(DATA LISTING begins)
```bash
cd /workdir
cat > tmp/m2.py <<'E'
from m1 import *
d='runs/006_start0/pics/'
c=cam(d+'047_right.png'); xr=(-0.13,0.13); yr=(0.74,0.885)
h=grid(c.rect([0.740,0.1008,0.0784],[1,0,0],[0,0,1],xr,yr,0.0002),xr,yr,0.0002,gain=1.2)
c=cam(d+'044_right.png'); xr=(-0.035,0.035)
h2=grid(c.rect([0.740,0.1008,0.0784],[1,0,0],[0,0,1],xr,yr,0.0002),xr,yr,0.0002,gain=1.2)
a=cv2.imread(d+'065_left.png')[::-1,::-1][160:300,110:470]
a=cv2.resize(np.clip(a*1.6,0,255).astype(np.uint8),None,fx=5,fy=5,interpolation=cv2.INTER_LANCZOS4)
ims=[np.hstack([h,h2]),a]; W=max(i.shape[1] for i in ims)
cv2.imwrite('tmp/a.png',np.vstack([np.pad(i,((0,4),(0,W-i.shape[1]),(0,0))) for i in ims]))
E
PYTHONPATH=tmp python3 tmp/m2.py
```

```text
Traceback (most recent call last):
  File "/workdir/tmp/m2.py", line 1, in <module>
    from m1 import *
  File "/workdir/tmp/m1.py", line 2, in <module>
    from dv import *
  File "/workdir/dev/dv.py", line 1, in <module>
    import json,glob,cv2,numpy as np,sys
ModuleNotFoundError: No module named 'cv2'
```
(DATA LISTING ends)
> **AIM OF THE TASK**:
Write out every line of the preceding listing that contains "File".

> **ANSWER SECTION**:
  File "/workdir/tmp/m2.py", line 1, in <module>
  File "/workdir/tmp/m1.py", line 2, in <module>
  File "/workdir/dev/dv.py", line 1, in <module>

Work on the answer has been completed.